The practical significance of Fourier deconvolution in signal processing is that it can be used as a computational way to reverse the result of a convolution occurring in the physical domain, for example, to reverse the signal distortion effect of an electrical filter or of the finite resolution of a spectrometer. In some cases the physical convolution can be measured experimentally by applying a single spike impulse ("delta") function to the input of the system, then that data used as a deconvolution vector. Deconvolution can also be used to determine the form of a convolution operation that has been previously applied to a signal, by deconvoluting the original and the convoluted signals. These two types of application of Fourier deconvolution are shown in the two figures below.
Fourier deconvolution is used here to remove the distorting influence of an exponential tailing response function from a recorded signal (Window 1, top left) that is the result of an unavoidable RC low-pass filter action in the electronics. The response function (Window 2, top right) must be known and is usually either calculated on the basis of some theoretical model or is measured experimentally as the output signal produced by applying an impulse (delta) function to the input of the system. The response function, with its maximum at x=0, is deconvoluted from the original signal . The result (bottom, center) shows a closer approximation to the real shape of the peaks; however, the signal-to-noise ratio is unavoidably degraded compared to the recorded signal, because the Fourier deconvolution operation is simply recovering the original signal before the low-pass filtering, noise and all. (Matlab/Octave script)
Note that this process has an effect that is visually similar to resolution enhancement, although the later is done without specific knowledge of the broadening function that caused the peaks to overlap.
A different application of Fourier deconvolution is to reveal the nature of an unknown data transformation function that has been applied to a data set by the measurement instrument itself.

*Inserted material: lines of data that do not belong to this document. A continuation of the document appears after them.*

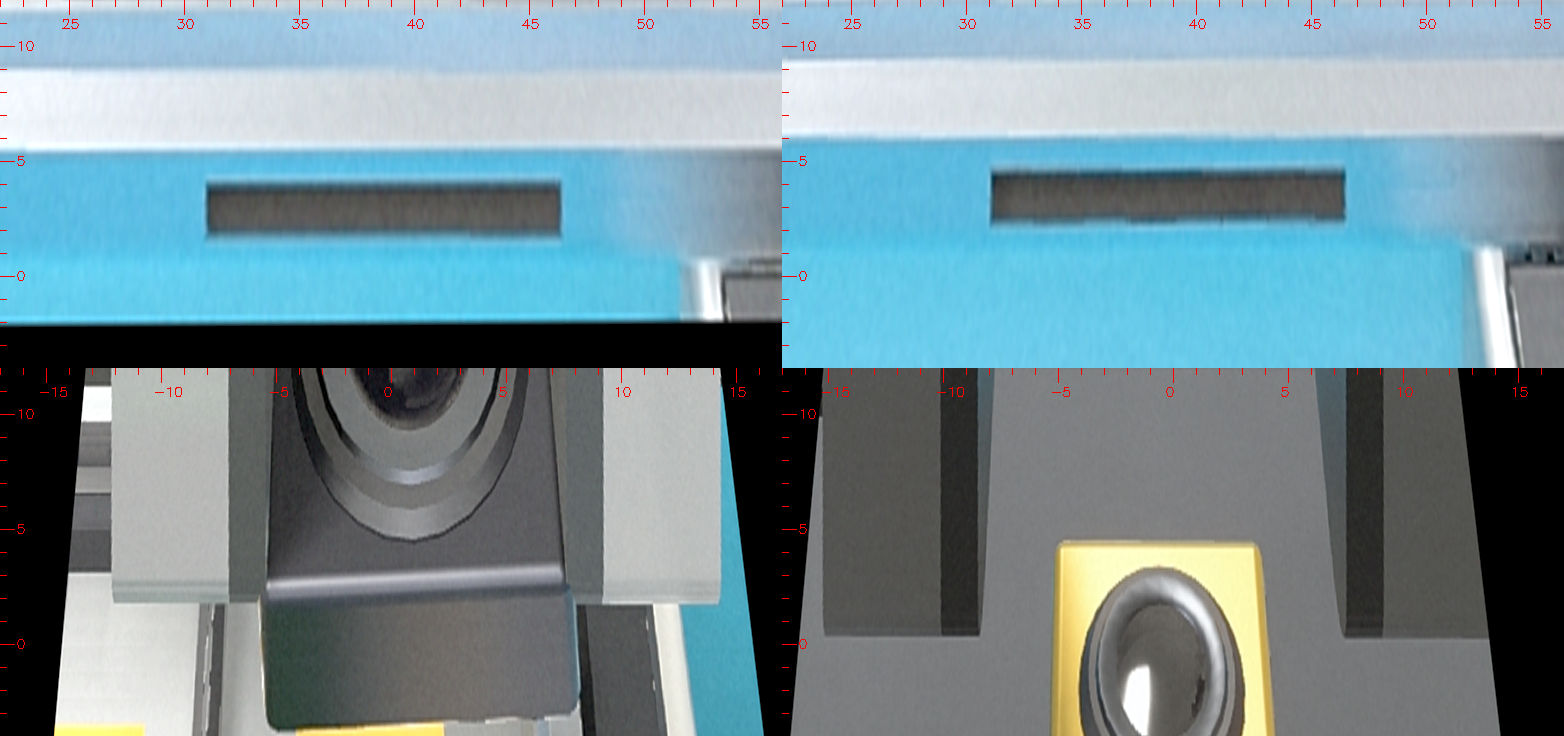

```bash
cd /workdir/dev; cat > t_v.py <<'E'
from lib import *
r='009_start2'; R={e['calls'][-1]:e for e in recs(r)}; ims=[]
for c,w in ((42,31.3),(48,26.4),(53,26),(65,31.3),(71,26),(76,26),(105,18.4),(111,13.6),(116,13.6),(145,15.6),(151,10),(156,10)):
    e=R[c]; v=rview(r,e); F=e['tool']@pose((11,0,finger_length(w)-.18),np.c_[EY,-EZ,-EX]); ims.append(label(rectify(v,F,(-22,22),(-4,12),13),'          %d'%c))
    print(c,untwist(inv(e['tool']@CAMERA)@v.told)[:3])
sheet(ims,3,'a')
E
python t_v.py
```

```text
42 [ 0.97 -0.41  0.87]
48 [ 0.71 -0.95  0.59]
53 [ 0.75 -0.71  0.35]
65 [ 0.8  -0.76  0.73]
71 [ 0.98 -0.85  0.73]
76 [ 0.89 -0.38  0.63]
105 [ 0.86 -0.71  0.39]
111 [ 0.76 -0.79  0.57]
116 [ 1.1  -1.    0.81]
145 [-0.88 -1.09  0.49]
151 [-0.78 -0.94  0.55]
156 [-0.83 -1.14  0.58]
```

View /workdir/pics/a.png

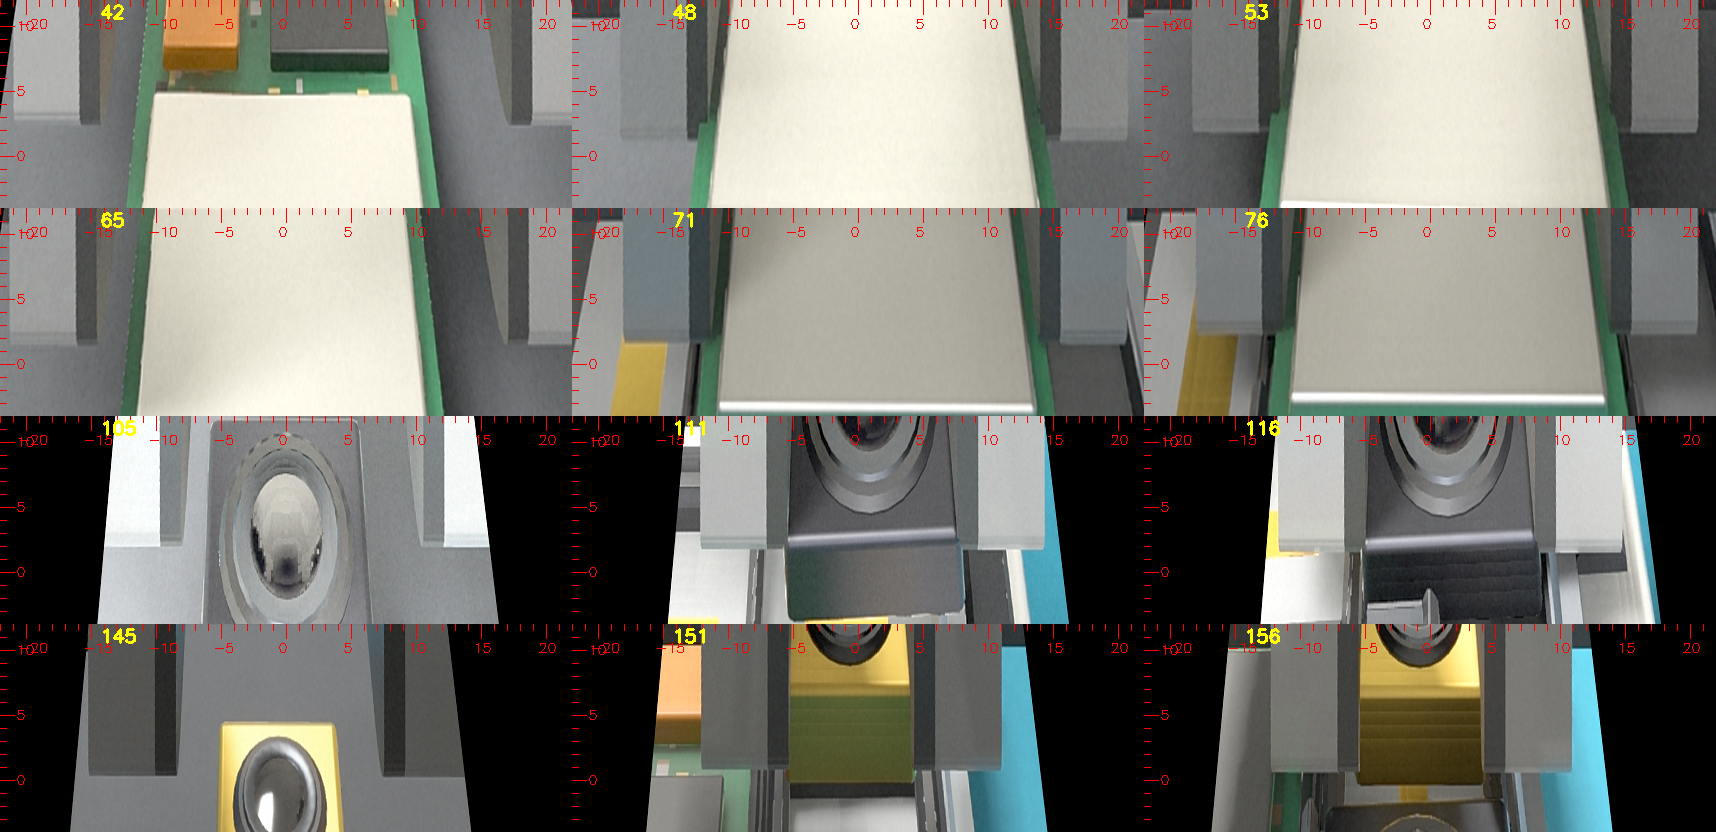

In this example, the figure in the top left is a uv-visible absorption spectrum recorded from a commercial photodiode array spectrometer (X-axis: nanometers; Y-axis: milliabsorbance). The figure in the top right is the first derivative of this spectrum produced by an (unknown) algorithm in the software supplied with the spectrometer. The objective here is to understand the nature of the differentiation/smoothing algorithm that the instrument's software uses. The signal in the bottom left is the result of deconvoluting the derivative spectrum (top right) from the original spectrum (top left). This therefore must be the convolution function used by the differentiation algorithm in the spectrometer's software. Rotating and expanding it on the x-axis makes the function easier to see (bottom right). Expressed in terms of the smallest whole numbers, the convolution series is seen to be +2, +1, 0, -1, -2. This simple example of "reverse engineering" would make it easier to compare results from other instruments or to duplicate these result on other equipment.
When applying Fourier
deconvolution to experimental data, for example to remove the
effect of a known broadening or low-pass filter operator caused by
the experimental system, there are four serious problems that
limit the utility of the method:
(1) the convolution occurring in the physical domain might not be accurately modeled by a mathematical convolution;
(2) the width of the convolution - for example the time constant of a low-pass filter operator or the shape and width of a spectrometer slit function - must be known, or at least adjusted by the user to get the best results;
(3) a serious signal-to-noise degradation commonly occurs; any noise added to the signal by the system after the convolution by the broadening or low-pass filter operator will be greatly amplified when the Fourier transform of the signal is divided by the Fourier transform of the broadening operator, because the high frequency components of the broadening operator (the denominator in the division of the Fourier transforms) are typically very small, with some individual components often of the order of 10-12 or 10-15, resulting a huge amplification of those particular frequencies in the resulting deconvoluted signal, which is called "ringing". (See the Matlab/Octave code example at the bottom of this page). The problem can be reduced either by low-pass filtering (smoothing) or even more simply by adding a small positive non-zero constant to the denominator, which increases the excessively small high-frequency members in the denominator without significantly increasing the much greater low-frequency members (reference 85). Smoothing or filtering reduces the amplitude of the highest-frequency components, and denominator addition reduces the amplitude of the frequencies that are the most highly amplified by deconvolution. Both methods can have a similar effect, but they work in different ways and can sometimes be more effective when used together rather than separately.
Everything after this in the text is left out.